In this work we consider the interplay between multiprover interactive proofs, quantum
entanglement, and zero knowledge proofs — notions that are central pillars of complexity theory,
quantum information and cryptography. In particular, we study the relationship between the
complexity class MIP$^*$ , the set of languages decidable by multiprover interactive proofs with
quantumly entangled provers, and the class PZK-MIP$^*$ , which is the set of languages decidable
by MIP$^*$ protocols that furthermore possess the perfect zero knowledge property.

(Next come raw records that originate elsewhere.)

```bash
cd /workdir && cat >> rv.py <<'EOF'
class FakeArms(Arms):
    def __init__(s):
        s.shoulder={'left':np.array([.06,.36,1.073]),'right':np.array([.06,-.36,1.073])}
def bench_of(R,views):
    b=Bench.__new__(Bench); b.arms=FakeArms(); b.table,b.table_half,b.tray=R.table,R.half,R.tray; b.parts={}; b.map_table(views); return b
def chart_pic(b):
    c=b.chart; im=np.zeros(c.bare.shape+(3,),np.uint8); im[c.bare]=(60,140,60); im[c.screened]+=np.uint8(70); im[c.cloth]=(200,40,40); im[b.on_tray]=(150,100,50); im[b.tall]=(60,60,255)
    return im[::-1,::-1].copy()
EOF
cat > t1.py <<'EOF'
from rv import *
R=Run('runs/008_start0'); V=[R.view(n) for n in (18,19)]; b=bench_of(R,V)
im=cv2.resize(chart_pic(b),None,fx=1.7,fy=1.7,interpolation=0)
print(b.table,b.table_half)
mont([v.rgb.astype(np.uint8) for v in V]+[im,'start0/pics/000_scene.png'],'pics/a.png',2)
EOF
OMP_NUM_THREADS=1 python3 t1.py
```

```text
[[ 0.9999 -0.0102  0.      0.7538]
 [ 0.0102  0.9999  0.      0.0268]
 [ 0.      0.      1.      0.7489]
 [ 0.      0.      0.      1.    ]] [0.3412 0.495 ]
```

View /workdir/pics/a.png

Our main result is that the two classes are equal, i.e., MIP$^*$ = PZK-MIP$^*$ . This result provides
a quantum analogue of the celebrated result of Ben-Or, Goldwasser, Kilian, and Wigderson (STOC
1988) who show that MIP = PZK-MIP (in other words, all classical multiprover interactive
protocols can be made zero knowledge). We prove our result by showing that every MIP$^*$
protocol can be efficiently transformed into an equivalent zero knowledge MIP$^*$ protocol in a
manner that preserves the completeness-soundness gap. Combining our transformation with
previous results by Slofstra (Forum of Mathematics, Pi 2019) and Fitzsimons, Ji, Vidick and
Yuen (STOC 2019), we obtain the corollary that all co-recursively enumerable languages (which
include undecidable problems as well as all decidable problems) have zero knowledge MIP$^*$
protocols with vanishing promise gap.